Ela diz que Jake nunca bateu nela e que suas interações sexuais foram boas, na maior parte das vezes. Mas está tomada por dúvidas. Afinal, em tentativas contínuas de rebaixá-la intelectualmente, ele insiste em corrigi-la ou citar livros que ele sabe que ela não leu. Durante a viagem, ela avisa repetidas vezes que precisa voltar para casa logo a fim de trabalhar em um artigo, mas ele propositalmente distorce suas palavras, perguntando se ela quer voltar para a fazenda. Por meio de pequenas mas suficientemente nocivas manipulações mentais, ele tenta convencer a garota de que o problema está somente nela.

A obra investe em alegorias para tratar de assuntos sérios e delicados como se toda a narrativa ocorresse em um plano de delírio. Intercala a verborragia dentro do carro (inclusive com um diálogo brilhante sobre o filme Uma Mulher Sob Influência, de John Cassavetes), com cenas altamente nonsense, que emulam musicais e trazem porcos em animação e jingles persuasivos de uma franquia de sorvetes. Desse modo, jamais traindo seu estilo, Kaufman explora a toxicidade das relações, a solidão, o abandono, a perda de identidade, o sexismo tão enraizado na sociedade – que trata de maneira cruel aquelas que têm sua juventude apagada pelos anos e ousam envelhecer. Compõe tanto uma narrativa aterradora com um toque lúdico, quanto uma fantasia com contornos de suspense, garantindo uma experiência inquietante ao espectador.

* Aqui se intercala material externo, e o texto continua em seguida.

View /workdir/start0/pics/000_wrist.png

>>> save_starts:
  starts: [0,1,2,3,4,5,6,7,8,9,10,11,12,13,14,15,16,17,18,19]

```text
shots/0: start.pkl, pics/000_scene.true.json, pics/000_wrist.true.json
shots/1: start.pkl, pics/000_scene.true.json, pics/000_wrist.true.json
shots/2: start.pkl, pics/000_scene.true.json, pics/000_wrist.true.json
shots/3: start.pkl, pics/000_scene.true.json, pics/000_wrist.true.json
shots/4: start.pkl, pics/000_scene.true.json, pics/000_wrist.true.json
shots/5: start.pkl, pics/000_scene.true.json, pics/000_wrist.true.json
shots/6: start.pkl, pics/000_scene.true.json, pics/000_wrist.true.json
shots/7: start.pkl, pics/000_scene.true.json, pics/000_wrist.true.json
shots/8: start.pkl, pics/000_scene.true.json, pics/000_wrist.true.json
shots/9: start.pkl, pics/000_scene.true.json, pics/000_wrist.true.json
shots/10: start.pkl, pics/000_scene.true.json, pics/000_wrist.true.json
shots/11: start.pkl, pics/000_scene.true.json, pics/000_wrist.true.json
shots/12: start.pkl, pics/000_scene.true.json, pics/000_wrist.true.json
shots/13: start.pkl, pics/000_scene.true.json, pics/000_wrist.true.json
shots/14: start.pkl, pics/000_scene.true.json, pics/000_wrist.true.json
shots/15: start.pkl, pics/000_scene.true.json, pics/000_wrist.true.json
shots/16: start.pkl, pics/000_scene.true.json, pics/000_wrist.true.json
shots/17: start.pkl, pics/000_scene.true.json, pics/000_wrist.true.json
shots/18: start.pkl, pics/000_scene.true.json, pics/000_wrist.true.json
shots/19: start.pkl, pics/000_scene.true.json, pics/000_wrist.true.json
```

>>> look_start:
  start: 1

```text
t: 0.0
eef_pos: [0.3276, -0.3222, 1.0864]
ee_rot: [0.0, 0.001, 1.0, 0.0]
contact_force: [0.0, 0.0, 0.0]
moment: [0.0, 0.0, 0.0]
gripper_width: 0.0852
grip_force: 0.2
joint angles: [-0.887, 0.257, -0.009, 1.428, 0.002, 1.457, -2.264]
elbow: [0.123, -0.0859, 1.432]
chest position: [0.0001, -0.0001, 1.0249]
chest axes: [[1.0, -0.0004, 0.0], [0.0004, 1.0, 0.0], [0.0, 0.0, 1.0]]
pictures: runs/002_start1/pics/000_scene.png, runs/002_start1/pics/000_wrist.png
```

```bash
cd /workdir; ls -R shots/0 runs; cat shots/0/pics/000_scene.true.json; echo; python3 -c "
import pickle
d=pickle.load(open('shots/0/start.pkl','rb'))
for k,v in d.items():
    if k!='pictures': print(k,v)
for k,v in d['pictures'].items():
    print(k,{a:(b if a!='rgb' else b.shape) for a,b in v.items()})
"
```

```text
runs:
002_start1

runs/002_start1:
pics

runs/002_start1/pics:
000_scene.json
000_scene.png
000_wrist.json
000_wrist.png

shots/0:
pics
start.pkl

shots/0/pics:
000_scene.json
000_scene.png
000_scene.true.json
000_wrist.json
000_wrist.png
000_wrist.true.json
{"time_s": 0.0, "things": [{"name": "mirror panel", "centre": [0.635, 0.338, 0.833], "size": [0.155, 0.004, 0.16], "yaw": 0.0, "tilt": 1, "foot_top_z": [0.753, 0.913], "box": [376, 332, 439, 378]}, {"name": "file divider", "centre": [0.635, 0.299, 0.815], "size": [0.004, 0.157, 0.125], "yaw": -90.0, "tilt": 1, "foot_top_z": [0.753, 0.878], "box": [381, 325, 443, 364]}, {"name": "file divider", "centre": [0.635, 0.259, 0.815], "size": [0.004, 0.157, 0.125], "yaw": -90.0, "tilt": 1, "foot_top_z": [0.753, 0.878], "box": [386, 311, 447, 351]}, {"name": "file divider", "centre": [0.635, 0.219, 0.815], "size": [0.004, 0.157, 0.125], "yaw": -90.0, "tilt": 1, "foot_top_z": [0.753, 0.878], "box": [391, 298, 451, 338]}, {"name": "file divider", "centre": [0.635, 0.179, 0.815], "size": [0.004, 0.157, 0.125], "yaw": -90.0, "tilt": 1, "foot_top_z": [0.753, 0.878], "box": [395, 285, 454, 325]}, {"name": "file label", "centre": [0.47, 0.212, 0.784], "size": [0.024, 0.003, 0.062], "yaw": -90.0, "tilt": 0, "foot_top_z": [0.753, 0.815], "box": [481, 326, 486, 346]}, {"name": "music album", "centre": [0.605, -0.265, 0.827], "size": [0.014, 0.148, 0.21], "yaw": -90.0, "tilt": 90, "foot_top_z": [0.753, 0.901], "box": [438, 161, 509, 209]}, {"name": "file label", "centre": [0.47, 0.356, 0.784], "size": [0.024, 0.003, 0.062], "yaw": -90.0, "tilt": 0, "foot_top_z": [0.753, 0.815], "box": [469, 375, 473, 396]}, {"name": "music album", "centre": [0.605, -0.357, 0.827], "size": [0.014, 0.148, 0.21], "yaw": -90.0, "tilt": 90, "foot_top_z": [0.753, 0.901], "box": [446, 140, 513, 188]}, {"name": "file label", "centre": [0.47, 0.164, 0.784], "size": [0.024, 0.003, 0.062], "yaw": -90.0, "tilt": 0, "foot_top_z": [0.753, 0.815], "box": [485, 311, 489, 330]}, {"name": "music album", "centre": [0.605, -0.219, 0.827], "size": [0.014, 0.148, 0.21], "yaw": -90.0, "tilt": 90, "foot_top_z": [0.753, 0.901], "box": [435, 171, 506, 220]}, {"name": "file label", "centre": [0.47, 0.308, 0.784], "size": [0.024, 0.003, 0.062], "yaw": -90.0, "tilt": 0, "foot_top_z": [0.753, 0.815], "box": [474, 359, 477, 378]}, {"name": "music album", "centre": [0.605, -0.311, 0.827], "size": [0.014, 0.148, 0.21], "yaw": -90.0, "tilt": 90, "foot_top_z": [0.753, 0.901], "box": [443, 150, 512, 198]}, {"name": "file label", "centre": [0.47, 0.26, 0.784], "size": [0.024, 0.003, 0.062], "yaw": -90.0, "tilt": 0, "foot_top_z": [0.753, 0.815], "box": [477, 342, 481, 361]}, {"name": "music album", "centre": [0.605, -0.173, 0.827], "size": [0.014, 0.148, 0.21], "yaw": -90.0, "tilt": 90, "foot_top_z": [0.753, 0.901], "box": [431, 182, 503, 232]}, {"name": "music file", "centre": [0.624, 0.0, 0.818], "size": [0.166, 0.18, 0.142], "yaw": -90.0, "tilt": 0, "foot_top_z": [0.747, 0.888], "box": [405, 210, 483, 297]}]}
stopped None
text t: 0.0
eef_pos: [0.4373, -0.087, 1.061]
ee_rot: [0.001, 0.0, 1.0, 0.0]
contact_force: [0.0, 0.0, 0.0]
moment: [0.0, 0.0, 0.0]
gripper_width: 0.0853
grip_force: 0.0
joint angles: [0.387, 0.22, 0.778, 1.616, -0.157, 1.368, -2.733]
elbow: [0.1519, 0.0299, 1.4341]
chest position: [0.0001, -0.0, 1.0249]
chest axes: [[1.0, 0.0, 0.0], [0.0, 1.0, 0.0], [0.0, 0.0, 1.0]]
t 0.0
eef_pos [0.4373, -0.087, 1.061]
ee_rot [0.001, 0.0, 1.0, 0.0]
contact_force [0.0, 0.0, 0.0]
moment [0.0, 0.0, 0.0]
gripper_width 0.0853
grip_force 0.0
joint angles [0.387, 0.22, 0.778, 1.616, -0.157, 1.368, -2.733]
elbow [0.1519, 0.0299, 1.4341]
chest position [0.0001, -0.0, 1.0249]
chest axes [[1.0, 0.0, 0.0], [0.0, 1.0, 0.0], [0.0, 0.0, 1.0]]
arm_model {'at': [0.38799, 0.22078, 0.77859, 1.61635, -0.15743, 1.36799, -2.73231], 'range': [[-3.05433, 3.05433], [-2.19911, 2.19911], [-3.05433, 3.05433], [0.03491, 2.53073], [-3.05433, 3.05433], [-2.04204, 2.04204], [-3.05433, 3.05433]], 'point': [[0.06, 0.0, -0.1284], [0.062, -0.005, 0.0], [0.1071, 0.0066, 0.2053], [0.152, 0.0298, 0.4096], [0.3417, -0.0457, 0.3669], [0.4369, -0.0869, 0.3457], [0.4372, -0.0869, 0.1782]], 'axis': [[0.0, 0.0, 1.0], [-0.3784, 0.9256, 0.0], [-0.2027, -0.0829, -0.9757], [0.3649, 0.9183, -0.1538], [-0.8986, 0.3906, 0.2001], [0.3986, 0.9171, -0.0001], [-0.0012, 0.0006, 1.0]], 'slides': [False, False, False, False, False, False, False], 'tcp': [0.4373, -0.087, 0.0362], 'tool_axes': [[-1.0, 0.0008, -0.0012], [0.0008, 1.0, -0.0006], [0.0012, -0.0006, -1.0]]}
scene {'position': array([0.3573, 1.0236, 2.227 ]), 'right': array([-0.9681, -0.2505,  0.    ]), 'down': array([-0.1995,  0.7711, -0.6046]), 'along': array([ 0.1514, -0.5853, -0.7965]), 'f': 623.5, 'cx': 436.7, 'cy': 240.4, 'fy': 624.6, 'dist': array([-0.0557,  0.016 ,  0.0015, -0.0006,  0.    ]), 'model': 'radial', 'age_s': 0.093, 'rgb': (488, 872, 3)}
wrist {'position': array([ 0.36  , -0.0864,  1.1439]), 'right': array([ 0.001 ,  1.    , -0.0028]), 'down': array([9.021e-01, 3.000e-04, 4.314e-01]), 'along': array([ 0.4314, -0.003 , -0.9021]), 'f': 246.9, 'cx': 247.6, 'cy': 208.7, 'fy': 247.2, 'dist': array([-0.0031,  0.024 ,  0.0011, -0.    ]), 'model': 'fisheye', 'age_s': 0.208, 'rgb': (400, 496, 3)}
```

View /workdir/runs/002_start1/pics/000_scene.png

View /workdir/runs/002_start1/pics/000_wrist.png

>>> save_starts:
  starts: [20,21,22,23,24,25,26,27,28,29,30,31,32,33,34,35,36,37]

Se Kaufman erra a mão em algum ponto, é no fato de, desde o começo, apresentar sua história sob a ótica da personagem de Jessie Buckley – até mesmo contando com a narração desta e deixando inequívoco que se trata de uma visão feminina para os temas que planeja tratar – para, então, transferir o protagonismo da metade em diante a Jake. A namorada passa a ser uma peça ou esquecida de sua memória ou a figura idealizada que fica ao seu lado – à sombra do homem. Sabemos que, infelizmente, não deixa de ser uma realidade com a qual nos deparamos através de décadas e que vem dando passos gradativos (não por falta de empenho, mas de oportunidades e igualdade entre gêneros) em direção a mudanças. Mas, ao final, a história toda parece ter girado em torno de Jake, tendo sua narradora simplesmente como aquela que o coadjuvou.

É particularmente curioso quando alguém diz que os filmes de Kaufman são complexos, comparando-os a labirintos e alegando que o espectador possui a difícil tarefa de montar as peças de seus alucinados quebra-cabeças. Eu, pelo contrário, acho que seus filmes são perfeitamente estruturados e suas metáforas, compreensíveis. Óbvio que há uma coisa ou outra que continua parecendo sem sentido após as sessões de seus longas (mas o quanto disso é realmente simbolismo na tentativa de transmitir uma mensagem e o quanto se trata apenas de conceito, de caprichos e idiossincrasias para corroborar a assinatura do autor?). De qualquer maneira, acredito que a forma é que é insana e absurda; a mensagem, entendível e bastante lúcida.

Como o próprio Kaufman diz lá pelas tantas, por meio de uma das falas da personagem sem nome (ora Lucy, ora Louisa, ora Amy), trata-se de imprimir universalidade ao específico. Nisso, o cineasta continua sendo um especialista.